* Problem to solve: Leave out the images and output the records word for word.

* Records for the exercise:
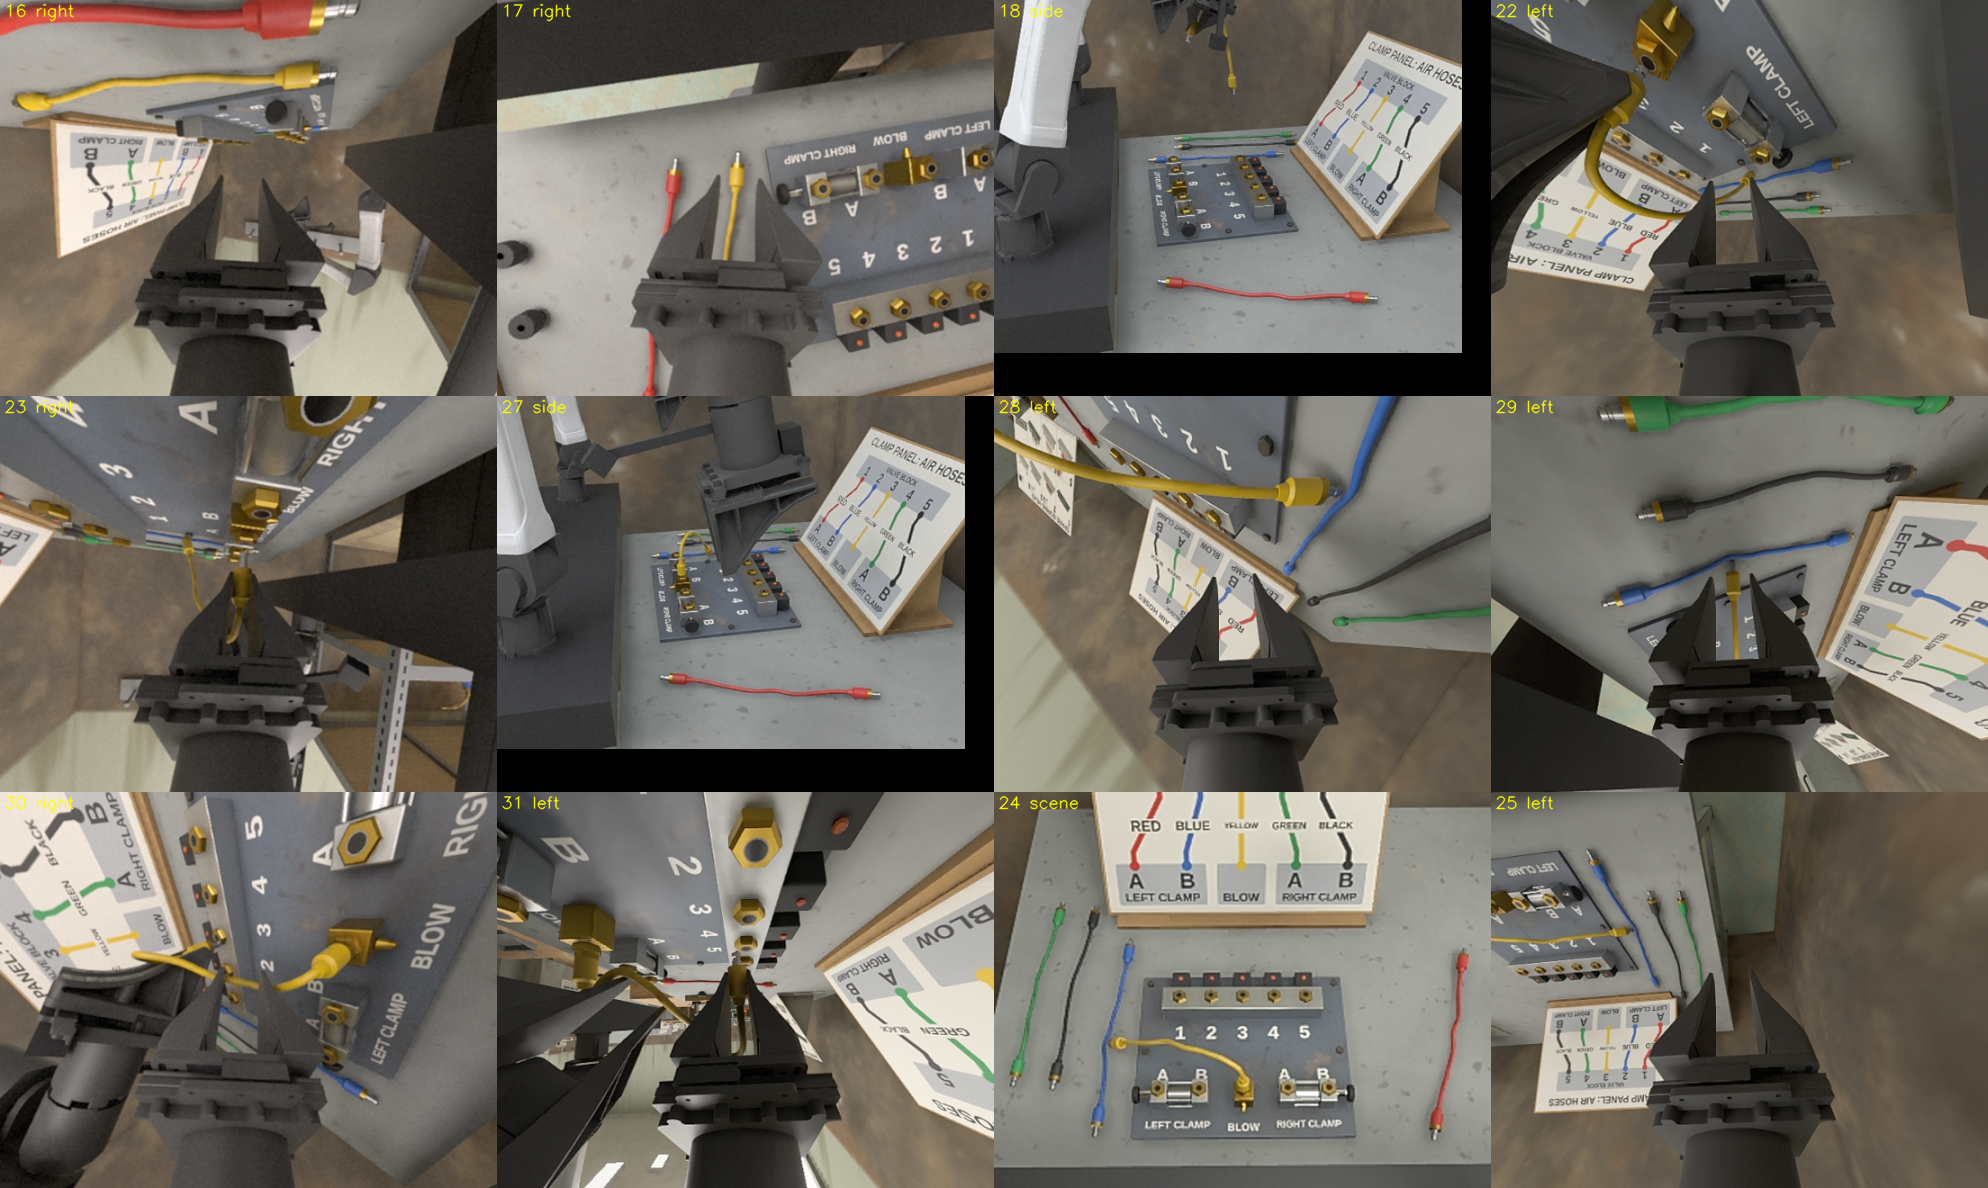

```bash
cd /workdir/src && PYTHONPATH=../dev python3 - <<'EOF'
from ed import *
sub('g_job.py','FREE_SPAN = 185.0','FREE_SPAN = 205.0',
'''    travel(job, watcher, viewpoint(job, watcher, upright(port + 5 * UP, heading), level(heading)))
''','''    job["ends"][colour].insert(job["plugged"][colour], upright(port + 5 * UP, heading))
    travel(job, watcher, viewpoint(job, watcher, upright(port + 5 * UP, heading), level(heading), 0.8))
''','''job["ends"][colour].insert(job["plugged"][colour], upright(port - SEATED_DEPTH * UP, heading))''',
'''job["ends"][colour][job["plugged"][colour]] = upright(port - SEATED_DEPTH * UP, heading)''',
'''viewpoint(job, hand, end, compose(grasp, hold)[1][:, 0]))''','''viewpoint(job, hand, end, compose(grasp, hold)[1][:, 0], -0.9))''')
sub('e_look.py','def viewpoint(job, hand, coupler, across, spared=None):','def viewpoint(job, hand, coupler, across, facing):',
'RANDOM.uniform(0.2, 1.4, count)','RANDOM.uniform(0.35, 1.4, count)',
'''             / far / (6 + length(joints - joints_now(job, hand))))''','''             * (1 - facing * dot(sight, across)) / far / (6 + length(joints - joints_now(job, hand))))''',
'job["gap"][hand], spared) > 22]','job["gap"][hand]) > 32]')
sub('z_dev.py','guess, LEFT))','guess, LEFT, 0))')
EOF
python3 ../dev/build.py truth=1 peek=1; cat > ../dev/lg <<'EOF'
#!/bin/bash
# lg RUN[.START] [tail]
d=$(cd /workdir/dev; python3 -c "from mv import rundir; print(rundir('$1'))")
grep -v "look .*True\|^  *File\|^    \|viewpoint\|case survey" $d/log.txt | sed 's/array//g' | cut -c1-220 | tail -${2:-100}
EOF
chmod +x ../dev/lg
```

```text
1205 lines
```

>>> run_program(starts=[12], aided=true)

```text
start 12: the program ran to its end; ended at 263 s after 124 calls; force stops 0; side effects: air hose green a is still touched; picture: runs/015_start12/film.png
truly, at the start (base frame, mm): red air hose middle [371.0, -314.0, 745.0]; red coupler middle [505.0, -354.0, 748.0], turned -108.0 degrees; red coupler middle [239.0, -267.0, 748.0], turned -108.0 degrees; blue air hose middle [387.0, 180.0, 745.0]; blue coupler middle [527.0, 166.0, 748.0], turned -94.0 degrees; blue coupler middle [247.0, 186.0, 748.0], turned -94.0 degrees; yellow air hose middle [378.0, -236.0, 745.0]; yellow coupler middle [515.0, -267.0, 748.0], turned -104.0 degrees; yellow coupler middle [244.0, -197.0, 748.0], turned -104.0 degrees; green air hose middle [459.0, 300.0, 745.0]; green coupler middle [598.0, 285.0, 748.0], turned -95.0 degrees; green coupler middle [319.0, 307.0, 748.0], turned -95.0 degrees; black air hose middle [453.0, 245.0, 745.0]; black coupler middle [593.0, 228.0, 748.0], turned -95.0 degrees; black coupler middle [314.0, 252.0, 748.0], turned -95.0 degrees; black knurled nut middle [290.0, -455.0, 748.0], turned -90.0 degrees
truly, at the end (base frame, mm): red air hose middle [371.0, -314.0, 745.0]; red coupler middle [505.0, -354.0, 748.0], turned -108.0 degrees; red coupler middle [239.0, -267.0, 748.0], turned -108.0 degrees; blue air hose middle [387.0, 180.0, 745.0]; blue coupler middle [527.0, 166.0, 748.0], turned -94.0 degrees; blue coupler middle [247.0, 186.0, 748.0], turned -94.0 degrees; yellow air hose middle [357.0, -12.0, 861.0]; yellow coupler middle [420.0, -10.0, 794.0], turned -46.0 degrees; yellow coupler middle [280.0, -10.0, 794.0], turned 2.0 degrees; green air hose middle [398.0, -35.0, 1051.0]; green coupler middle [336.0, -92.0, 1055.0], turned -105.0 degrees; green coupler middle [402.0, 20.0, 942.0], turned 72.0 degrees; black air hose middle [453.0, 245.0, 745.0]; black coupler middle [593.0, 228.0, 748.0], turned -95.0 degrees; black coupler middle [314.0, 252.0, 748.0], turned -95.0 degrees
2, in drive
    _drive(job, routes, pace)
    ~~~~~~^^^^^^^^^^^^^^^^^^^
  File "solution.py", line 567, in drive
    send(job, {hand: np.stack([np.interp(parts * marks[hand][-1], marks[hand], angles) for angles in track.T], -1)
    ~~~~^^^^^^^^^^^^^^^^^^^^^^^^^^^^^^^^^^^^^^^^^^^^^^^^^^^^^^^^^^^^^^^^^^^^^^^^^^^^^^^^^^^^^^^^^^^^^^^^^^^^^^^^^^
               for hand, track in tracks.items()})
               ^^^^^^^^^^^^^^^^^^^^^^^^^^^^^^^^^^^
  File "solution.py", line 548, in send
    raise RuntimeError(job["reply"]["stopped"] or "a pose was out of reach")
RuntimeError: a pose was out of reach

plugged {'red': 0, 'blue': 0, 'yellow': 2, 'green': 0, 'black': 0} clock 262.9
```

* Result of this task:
```bash
cd /workdir/src && PYTHONPATH=../dev python3 - <<'EOF'
from ed import *
sub('g_job.py','FREE_SPAN = 185.0','FREE_SPAN = 205.0',
'''    travel(job, watcher, viewpoint(job, watcher, upright(port + 5 * UP, heading), level(heading)))
''','''    job["ends"][colour].insert(job["plugged"][colour], upright(port + 5 * UP, heading))
    travel(job, watcher, viewpoint(job, watcher, upright(port + 5 * UP, heading), level(heading), 0.8))
''','''job["ends"][colour].insert(job["plugged"][colour], upright(port - SEATED_DEPTH * UP, heading))''',
'''job["ends"][colour][job["plugged"][colour]] = upright(port - SEATED_DEPTH * UP, heading)''',
'''viewpoint(job, hand, end, compose(grasp, hold)[1][:, 0]))''','''viewpoint(job, hand, end, compose(grasp, hold)[1][:, 0], -0.9))''')
sub('e_look.py','def viewpoint(job, hand, coupler, across, spared=None):','def viewpoint(job, hand, coupler, across, facing):',
'RANDOM.uniform(0.2, 1.4, count)','RANDOM.uniform(0.35, 1.4, count)',
'''             / far / (6 + length(joints - joints_now(job, hand))))''','''             * (1 - facing * dot(sight, across)) / far / (6 + length(joints - joints_now(job, hand))))''',
'job["gap"][hand], spared) > 22]','job["gap"][hand]) > 32]')
sub('z_dev.py','guess, LEFT))','guess, LEFT, 0))')
EOF
python3 ../dev/build.py truth=1 peek=1; cat > ../dev/lg <<'EOF'
#!/bin/bash
# lg RUN[.START] [tail]
d=$(cd /workdir/dev; python3 -c "from mv import rundir; print(rundir('$1'))")
grep -v "look .*True\|^  *File\|^    \|viewpoint\|case survey" $d/log.txt | sed 's/array//g' | cut -c1-220 | tail -${2:-100}
EOF
chmod +x ../dev/lg
```

```text
1205 lines
```

>>> run_program(starts=[12], aided=true)

```text
start 12: the program ran to its end; ended at 263 s after 124 calls; force stops 0; side effects: air hose green a is still touched; picture: runs/015_start12/film.png
truly, at the start (base frame, mm): red air hose middle [371.0, -314.0, 745.0]; red coupler middle [505.0, -354.0, 748.0], turned -108.0 degrees; red coupler middle [239.0, -267.0, 748.0], turned -108.0 degrees; blue air hose middle [387.0, 180.0, 745.0]; blue coupler middle [527.0, 166.0, 748.0], turned -94.0 degrees; blue coupler middle [247.0, 186.0, 748.0], turned -94.0 degrees; yellow air hose middle [378.0, -236.0, 745.0]; yellow coupler middle [515.0, -267.0, 748.0], turned -104.0 degrees; yellow coupler middle [244.0, -197.0, 748.0], turned -104.0 degrees; green air hose middle [459.0, 300.0, 745.0]; green coupler middle [598.0, 285.0, 748.0], turned -95.0 degrees; green coupler middle [319.0, 307.0, 748.0], turned -95.0 degrees; black air hose middle [453.0, 245.0, 745.0]; black coupler middle [593.0, 228.0, 748.0], turned -95.0 degrees; black coupler middle [314.0, 252.0, 748.0], turned -95.0 degrees; black knurled nut middle [290.0, -455.0, 748.0], turned -90.0 degrees
truly, at the end (base frame, mm): red air hose middle [371.0, -314.0, 745.0]; red coupler middle [505.0, -354.0, 748.0], turned -108.0 degrees; red coupler middle [239.0, -267.0, 748.0], turned -108.0 degrees; blue air hose middle [387.0, 180.0, 745.0]; blue coupler middle [527.0, 166.0, 748.0], turned -94.0 degrees; blue coupler middle [247.0, 186.0, 748.0], turned -94.0 degrees; yellow air hose middle [357.0, -12.0, 861.0]; yellow coupler middle [420.0, -10.0, 794.0], turned -46.0 degrees; yellow coupler middle [280.0, -10.0, 794.0], turned 2.0 degrees; green air hose middle [398.0, -35.0, 1051.0]; green coupler middle [336.0, -92.0, 1055.0], turned -105.0 degrees; green coupler middle [402.0, 20.0, 942.0], turned 72.0 degrees; black air hose middle [453.0, 245.0, 745.0]; black coupler middle [593.0, 228.0, 748.0], turned -95.0 degrees; black coupler middle [314.0, 252.0, 748.0], turned -95.0 degrees
2, in drive
    _drive(job, routes, pace)
    ~~~~~~^^^^^^^^^^^^^^^^^^^
  File "solution.py", line 567, in drive
    send(job, {hand: np.stack([np.interp(parts * marks[hand][-1], marks[hand], angles) for angles in track.T], -1)
    ~~~~^^^^^^^^^^^^^^^^^^^^^^^^^^^^^^^^^^^^^^^^^^^^^^^^^^^^^^^^^^^^^^^^^^^^^^^^^^^^^^^^^^^^^^^^^^^^^^^^^^^^^^^^^^
               for hand, track in tracks.items()})
               ^^^^^^^^^^^^^^^^^^^^^^^^^^^^^^^^^^^
  File "solution.py", line 548, in send
    raise RuntimeError(job["reply"]["stopped"] or "a pose was out of reach")
RuntimeError: a pose was out of reach

plugged {'red': 0, 'blue': 0, 'yellow': 2, 'green': 0, 'black': 0} clock 262.9
```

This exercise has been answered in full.